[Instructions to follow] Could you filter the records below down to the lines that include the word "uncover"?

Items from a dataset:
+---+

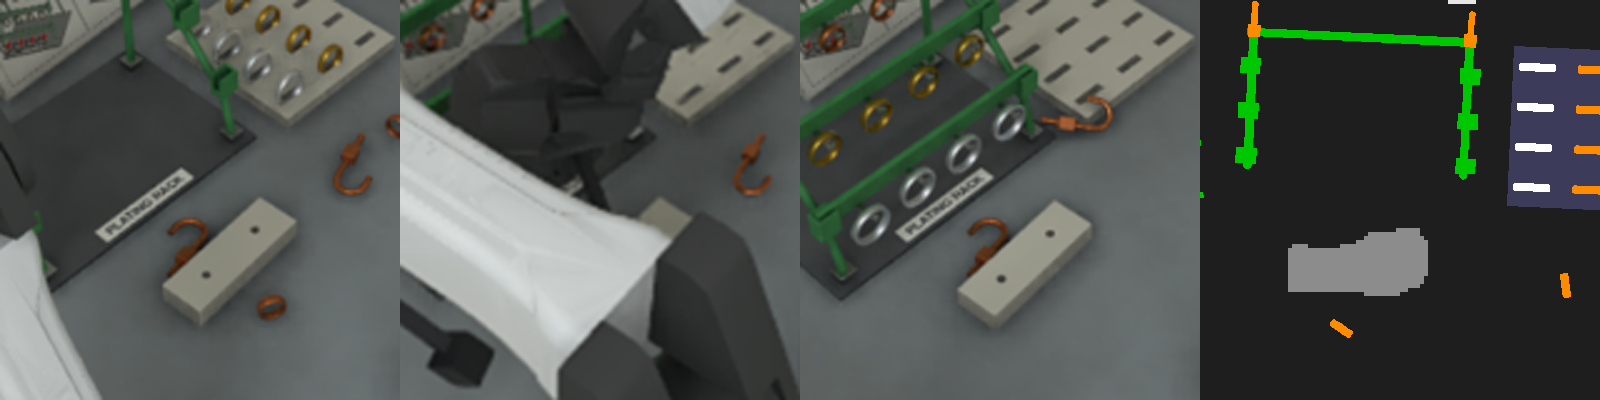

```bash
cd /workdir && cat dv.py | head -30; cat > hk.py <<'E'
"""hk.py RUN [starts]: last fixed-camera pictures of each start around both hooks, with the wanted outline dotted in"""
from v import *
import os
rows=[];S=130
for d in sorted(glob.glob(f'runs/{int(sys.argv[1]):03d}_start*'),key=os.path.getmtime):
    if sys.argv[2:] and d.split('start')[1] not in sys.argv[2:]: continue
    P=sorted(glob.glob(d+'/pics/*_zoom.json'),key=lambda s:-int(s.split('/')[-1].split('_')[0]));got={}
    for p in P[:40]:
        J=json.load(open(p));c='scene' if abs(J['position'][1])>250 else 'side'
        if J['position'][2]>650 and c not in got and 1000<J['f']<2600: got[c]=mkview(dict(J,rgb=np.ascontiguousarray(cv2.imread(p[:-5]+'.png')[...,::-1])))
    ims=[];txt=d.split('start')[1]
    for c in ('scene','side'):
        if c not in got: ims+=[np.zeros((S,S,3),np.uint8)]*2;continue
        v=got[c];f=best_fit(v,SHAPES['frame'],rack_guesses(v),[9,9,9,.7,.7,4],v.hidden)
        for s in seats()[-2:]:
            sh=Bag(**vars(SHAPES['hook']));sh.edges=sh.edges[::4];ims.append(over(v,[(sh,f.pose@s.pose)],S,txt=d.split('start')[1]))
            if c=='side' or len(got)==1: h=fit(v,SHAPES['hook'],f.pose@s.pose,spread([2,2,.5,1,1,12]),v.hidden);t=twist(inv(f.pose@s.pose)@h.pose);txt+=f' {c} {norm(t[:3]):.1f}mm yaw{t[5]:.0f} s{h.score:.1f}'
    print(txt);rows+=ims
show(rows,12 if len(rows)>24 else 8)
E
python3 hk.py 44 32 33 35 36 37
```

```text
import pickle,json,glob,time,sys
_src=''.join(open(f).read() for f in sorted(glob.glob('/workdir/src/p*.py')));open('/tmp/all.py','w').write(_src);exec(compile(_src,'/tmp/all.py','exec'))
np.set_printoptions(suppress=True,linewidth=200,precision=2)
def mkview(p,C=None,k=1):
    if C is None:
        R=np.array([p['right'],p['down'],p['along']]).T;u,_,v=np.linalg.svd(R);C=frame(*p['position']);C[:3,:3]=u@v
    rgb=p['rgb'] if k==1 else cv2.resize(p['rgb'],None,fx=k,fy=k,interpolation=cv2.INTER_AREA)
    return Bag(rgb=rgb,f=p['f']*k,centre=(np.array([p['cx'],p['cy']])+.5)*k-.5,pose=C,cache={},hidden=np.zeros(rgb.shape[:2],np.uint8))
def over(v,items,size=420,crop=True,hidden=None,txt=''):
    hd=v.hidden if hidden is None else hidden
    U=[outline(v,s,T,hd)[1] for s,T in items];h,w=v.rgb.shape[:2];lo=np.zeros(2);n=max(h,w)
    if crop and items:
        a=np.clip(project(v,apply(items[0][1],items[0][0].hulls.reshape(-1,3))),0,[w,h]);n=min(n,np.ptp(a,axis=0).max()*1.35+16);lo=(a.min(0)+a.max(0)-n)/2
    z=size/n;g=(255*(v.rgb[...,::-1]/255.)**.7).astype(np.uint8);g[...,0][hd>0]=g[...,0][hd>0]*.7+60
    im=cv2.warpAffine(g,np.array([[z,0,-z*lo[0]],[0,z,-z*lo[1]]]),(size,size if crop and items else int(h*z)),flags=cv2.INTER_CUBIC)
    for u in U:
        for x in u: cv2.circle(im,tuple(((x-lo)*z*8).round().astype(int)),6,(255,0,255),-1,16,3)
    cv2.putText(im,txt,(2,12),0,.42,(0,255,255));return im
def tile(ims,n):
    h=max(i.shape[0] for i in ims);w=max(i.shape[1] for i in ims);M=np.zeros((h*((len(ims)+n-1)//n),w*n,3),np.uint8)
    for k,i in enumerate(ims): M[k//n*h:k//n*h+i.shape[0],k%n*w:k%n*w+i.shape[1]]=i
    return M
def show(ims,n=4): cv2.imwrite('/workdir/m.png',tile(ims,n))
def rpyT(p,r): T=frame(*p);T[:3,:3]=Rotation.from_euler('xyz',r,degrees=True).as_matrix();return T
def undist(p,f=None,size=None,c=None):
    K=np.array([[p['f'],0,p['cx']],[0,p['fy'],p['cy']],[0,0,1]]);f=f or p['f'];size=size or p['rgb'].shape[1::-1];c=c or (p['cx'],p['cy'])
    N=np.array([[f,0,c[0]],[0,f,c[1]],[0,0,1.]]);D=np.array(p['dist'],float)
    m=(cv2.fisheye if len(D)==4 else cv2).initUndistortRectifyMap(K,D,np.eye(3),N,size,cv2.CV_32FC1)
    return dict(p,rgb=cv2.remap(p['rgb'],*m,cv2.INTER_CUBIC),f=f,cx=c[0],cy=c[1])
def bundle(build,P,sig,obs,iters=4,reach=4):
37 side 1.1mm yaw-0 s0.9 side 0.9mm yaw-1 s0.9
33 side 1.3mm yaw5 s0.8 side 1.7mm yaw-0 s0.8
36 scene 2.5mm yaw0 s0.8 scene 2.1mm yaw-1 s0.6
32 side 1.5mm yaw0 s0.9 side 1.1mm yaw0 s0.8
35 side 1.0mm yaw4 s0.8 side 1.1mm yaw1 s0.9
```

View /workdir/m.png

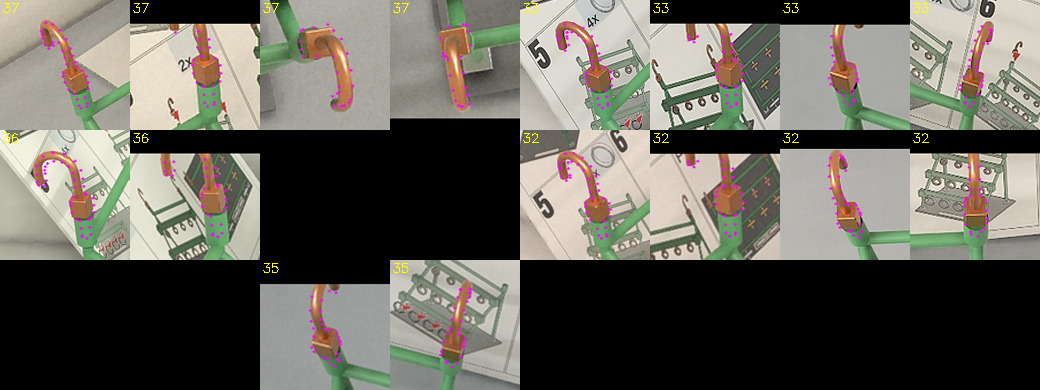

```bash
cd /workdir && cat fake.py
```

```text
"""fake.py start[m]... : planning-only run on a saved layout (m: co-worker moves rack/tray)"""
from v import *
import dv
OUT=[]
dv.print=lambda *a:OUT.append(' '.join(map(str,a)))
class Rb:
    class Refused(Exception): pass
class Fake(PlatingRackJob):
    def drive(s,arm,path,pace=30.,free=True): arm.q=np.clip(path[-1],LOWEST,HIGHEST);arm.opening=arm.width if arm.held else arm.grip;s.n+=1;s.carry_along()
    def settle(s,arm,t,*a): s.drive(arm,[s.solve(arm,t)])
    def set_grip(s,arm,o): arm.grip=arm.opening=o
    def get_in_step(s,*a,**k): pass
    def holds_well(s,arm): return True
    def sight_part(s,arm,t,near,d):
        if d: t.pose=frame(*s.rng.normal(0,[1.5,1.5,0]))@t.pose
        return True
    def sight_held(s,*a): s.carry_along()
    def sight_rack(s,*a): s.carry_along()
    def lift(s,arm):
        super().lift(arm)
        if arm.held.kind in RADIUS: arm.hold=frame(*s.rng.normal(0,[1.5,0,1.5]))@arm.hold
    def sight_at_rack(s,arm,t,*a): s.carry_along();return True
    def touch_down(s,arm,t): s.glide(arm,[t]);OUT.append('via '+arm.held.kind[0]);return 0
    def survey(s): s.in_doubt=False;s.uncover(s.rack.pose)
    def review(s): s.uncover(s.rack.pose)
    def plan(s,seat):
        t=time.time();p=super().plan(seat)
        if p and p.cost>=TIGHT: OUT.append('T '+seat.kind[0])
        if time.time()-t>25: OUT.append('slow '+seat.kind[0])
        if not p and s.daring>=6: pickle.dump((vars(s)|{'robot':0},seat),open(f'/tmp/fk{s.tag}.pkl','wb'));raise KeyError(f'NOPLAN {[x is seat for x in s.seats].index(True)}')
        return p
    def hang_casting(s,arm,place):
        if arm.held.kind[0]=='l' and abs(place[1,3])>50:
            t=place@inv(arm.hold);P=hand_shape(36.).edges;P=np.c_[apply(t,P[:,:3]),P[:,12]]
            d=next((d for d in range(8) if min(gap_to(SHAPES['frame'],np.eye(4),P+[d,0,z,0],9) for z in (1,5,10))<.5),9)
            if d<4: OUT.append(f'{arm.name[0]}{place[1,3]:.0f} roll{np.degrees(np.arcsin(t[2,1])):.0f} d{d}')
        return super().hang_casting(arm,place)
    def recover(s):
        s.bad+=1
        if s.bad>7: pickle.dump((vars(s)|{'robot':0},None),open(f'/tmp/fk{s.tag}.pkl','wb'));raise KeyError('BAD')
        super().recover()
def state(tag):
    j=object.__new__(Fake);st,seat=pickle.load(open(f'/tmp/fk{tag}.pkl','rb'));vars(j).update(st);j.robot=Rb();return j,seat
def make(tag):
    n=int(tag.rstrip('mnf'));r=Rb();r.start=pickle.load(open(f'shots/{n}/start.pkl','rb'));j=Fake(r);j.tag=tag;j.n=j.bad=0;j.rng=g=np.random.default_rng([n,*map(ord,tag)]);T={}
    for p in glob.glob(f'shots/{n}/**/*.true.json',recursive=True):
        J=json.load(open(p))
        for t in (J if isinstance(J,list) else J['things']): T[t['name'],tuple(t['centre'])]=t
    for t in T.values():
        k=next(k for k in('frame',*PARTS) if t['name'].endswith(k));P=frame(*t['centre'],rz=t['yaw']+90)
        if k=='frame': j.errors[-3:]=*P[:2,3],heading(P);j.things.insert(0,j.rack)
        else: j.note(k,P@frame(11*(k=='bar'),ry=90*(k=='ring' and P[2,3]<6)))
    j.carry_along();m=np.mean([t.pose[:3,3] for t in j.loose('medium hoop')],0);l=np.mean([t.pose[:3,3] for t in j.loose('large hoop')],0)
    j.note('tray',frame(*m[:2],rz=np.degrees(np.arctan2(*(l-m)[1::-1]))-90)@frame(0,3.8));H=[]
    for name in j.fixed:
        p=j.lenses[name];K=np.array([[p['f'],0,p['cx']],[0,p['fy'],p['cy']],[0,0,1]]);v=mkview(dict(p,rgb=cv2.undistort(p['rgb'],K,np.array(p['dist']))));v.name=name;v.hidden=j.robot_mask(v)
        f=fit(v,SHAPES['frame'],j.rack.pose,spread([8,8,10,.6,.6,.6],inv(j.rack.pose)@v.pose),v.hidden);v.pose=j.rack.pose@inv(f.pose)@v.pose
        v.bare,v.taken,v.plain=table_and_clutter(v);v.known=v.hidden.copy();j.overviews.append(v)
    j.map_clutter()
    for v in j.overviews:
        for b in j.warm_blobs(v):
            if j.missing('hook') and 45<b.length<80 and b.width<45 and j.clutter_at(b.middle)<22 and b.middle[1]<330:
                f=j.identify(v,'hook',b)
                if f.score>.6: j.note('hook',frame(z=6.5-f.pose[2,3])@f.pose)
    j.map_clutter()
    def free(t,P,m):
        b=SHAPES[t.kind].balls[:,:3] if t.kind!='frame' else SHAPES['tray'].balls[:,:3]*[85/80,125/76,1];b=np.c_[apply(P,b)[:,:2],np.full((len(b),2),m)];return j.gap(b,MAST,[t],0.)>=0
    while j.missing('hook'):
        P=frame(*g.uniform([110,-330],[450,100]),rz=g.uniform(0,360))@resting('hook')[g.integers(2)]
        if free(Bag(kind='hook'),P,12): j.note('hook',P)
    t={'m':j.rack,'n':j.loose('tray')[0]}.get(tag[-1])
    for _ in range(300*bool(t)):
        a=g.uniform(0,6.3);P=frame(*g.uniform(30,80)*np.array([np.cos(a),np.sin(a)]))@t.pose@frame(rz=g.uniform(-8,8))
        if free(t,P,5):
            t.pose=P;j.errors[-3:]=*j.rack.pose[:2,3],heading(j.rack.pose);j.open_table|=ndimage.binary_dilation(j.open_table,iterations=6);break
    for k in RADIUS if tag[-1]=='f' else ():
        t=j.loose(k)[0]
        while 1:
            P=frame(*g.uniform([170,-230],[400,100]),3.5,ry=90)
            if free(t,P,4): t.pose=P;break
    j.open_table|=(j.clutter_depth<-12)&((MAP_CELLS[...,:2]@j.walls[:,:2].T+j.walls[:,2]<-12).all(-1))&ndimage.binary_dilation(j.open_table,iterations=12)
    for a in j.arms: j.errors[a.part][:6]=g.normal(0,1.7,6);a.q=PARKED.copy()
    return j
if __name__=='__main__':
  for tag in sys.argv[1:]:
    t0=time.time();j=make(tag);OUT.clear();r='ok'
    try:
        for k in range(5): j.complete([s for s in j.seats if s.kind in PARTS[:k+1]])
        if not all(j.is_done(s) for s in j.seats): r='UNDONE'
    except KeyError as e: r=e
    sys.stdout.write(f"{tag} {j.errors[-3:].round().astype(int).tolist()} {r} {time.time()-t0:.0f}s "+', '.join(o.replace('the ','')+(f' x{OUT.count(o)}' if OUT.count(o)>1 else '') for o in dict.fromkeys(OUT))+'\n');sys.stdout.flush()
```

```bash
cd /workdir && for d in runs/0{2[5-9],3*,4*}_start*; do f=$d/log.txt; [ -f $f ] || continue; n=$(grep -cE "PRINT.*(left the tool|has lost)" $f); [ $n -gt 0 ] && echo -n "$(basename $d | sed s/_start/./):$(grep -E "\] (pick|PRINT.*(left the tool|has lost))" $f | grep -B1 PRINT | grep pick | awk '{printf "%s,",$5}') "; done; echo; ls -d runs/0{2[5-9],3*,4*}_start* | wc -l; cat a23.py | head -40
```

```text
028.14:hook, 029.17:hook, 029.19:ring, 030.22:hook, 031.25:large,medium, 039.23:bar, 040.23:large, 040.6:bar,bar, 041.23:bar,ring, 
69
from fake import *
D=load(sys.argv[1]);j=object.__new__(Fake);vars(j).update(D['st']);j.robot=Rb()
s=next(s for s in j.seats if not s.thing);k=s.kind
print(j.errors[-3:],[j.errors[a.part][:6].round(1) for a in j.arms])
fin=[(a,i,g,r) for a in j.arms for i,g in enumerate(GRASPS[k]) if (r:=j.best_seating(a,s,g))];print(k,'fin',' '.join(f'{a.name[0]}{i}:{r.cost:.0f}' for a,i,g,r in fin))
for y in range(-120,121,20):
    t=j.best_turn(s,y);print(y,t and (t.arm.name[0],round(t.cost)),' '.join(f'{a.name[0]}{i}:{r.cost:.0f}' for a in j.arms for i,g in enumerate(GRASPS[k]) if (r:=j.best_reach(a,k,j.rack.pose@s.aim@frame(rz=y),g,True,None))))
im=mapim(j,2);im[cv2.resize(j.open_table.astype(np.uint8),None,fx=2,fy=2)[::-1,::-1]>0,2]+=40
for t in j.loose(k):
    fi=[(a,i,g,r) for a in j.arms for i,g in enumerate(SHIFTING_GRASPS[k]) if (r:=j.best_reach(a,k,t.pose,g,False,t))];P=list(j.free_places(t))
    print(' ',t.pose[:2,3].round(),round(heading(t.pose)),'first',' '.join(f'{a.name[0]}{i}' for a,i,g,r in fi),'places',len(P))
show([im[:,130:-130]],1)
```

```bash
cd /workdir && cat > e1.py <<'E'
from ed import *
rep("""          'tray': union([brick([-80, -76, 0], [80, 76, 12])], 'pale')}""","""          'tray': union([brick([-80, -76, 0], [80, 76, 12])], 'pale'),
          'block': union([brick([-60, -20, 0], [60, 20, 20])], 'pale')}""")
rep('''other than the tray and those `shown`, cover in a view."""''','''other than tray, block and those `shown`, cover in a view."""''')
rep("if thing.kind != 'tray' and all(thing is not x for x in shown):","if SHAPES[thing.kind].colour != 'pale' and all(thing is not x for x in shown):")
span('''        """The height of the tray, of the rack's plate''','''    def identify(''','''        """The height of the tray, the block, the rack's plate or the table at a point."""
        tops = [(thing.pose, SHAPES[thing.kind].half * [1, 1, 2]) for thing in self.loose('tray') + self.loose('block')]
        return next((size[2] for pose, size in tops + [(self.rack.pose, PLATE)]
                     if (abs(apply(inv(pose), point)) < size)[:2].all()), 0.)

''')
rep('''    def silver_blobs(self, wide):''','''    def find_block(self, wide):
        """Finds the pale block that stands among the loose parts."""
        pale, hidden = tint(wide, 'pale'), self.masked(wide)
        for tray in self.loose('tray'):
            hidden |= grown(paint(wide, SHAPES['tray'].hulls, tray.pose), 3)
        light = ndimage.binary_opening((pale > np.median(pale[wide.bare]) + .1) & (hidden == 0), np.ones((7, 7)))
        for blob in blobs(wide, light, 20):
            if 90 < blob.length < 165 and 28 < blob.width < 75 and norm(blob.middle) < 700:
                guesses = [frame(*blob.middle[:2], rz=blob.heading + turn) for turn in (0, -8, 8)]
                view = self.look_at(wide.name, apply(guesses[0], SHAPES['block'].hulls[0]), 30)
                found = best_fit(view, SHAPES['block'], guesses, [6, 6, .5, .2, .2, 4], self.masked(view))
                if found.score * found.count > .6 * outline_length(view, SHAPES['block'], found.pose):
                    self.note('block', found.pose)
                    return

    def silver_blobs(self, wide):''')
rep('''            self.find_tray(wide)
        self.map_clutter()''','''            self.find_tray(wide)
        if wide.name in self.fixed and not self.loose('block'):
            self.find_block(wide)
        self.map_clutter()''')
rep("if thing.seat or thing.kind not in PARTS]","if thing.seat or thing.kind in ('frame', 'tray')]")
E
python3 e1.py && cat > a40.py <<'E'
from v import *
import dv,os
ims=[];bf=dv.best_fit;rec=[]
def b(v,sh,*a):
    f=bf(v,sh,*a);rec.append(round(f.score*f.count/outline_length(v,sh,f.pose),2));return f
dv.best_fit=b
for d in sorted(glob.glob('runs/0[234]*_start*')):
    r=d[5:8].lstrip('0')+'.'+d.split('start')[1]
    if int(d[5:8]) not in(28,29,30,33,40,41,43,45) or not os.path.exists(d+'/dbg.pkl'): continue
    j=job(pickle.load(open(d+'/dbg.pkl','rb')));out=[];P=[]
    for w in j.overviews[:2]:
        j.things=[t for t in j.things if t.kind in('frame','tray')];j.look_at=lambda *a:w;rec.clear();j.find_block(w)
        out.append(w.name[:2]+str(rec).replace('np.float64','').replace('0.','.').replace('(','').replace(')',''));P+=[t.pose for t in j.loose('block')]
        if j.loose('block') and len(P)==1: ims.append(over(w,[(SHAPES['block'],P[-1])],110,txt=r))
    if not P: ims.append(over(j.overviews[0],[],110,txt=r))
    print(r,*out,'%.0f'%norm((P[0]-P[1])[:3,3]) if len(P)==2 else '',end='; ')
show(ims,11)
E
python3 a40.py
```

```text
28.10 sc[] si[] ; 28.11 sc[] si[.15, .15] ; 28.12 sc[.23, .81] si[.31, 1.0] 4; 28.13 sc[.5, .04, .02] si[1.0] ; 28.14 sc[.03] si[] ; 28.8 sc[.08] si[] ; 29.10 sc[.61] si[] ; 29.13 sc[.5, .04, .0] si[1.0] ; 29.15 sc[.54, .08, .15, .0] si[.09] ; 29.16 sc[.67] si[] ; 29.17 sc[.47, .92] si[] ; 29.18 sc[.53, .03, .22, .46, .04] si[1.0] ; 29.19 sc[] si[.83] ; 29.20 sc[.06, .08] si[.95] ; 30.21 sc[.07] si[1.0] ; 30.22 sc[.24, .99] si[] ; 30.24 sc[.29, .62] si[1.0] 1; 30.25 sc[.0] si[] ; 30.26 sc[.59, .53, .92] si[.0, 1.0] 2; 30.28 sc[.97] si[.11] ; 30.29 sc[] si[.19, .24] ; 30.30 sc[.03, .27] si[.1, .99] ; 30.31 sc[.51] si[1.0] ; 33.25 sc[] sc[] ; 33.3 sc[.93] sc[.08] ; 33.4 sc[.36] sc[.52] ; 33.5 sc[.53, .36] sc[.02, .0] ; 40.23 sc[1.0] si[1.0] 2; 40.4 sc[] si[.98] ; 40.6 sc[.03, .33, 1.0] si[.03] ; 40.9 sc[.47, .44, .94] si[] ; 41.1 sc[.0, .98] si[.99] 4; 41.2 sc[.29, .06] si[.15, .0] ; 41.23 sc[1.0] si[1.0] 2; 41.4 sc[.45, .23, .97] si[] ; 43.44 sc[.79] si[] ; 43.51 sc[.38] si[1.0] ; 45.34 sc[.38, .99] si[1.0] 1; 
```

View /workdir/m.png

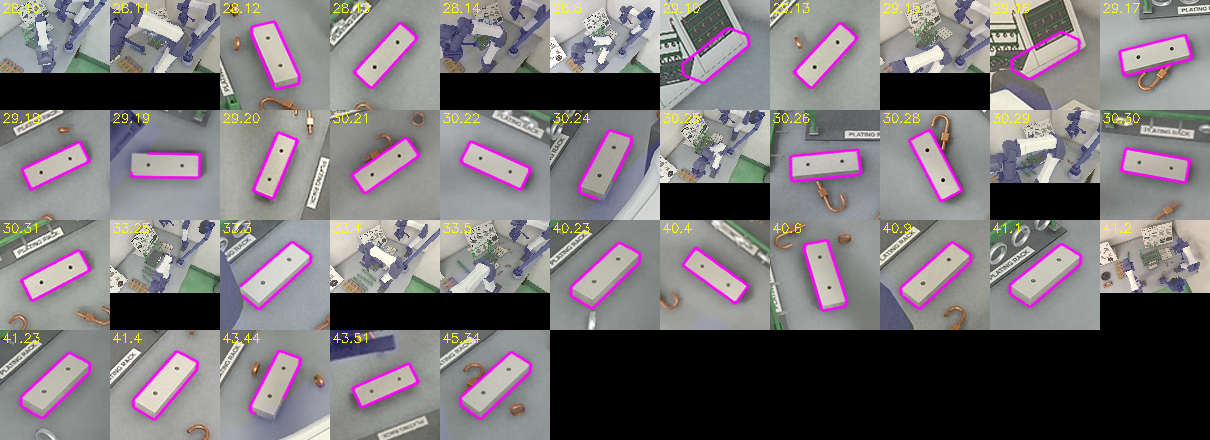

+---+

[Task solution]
    def survey(s): s.in_doubt=False;s.uncover(s.rack.pose)
    def review(s): s.uncover(s.rack.pose)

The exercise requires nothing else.